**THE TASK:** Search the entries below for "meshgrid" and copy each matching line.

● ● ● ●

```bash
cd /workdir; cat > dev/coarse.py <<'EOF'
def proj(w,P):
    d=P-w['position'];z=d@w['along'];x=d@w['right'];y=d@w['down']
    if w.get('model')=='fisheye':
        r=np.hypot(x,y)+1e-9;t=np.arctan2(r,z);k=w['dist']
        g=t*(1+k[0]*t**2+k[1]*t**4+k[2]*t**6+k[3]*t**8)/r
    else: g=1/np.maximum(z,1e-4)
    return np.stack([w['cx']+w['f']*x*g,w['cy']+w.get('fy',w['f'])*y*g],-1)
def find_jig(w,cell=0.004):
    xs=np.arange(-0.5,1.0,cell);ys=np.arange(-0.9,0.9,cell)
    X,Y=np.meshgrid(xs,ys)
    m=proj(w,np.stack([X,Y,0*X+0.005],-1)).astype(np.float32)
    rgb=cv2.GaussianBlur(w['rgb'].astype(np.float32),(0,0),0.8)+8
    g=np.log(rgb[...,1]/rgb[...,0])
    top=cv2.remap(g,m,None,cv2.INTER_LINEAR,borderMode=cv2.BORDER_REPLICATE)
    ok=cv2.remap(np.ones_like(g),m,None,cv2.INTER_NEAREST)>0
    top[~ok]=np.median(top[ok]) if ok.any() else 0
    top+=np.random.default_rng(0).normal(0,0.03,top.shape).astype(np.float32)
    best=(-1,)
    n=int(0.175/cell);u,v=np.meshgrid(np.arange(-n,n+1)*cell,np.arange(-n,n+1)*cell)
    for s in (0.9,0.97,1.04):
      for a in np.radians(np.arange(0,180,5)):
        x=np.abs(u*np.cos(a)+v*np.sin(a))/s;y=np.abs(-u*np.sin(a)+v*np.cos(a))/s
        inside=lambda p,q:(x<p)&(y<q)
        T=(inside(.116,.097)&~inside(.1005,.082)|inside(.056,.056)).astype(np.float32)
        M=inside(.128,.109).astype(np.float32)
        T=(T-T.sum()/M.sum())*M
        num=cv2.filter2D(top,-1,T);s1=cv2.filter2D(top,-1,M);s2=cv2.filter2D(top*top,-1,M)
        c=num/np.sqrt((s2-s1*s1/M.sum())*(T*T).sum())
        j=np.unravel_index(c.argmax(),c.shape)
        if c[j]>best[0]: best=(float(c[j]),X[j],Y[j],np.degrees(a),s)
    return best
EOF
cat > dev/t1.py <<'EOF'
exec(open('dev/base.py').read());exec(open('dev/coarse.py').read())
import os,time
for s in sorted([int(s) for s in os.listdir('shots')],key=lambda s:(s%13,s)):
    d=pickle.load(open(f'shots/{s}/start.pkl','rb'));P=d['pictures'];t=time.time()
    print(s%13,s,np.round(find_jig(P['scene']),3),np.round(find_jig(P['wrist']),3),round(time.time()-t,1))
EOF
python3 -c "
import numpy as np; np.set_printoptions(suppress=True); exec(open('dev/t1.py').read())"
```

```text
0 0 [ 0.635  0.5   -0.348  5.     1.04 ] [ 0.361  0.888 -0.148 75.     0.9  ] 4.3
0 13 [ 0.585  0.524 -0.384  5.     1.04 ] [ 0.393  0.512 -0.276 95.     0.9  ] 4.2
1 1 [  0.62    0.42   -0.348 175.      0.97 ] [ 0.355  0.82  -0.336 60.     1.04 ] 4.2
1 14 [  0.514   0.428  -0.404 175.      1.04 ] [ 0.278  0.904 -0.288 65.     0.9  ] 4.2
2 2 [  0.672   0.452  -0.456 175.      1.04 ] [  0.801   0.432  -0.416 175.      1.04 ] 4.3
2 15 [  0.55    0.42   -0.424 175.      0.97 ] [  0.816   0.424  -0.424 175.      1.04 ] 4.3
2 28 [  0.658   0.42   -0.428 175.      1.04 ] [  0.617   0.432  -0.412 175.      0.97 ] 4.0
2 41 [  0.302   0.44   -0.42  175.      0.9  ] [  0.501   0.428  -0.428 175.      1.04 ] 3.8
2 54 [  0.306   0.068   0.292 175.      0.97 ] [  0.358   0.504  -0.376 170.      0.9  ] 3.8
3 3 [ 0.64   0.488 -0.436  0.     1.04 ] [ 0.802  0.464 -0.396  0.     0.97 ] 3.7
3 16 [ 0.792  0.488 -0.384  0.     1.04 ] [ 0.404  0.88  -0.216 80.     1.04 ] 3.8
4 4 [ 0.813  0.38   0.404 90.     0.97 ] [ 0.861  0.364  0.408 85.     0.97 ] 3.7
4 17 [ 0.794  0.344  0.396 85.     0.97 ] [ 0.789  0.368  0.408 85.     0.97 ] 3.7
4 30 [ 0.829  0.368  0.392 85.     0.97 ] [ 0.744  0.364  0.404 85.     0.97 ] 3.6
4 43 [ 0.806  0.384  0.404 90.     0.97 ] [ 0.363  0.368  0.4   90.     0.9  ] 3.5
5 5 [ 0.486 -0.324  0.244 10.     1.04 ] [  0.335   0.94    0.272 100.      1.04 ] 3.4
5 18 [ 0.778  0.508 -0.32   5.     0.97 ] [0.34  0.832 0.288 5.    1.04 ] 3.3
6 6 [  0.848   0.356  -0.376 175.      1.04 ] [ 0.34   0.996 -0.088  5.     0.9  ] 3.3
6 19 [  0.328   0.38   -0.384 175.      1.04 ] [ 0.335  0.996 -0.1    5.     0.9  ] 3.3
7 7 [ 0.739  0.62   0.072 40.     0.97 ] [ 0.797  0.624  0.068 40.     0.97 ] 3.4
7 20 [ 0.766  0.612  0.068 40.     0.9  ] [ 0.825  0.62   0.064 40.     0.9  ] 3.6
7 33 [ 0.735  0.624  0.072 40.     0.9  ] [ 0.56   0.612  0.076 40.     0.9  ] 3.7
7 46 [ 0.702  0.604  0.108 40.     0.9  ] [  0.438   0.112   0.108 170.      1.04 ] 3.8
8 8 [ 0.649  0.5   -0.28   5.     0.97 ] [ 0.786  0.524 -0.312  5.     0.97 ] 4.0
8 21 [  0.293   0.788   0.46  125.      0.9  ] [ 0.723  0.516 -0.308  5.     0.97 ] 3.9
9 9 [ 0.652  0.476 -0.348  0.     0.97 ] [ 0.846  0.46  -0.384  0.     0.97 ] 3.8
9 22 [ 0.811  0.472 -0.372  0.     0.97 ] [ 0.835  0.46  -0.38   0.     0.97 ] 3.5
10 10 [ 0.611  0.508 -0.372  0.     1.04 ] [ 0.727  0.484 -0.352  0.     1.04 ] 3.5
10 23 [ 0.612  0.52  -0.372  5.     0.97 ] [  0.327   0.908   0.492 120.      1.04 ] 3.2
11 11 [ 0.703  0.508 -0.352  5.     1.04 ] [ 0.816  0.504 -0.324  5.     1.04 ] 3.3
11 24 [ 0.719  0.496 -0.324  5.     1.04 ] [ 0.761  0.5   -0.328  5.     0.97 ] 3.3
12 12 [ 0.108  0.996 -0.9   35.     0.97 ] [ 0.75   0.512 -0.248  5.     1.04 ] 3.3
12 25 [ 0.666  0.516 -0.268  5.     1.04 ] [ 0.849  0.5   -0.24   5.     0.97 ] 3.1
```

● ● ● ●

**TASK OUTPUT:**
    X,Y=np.meshgrid(xs,ys)
    n=int(0.175/cell);u,v=np.meshgrid(np.arange(-n,n+1)*cell,np.arange(-n,n+1)*cell)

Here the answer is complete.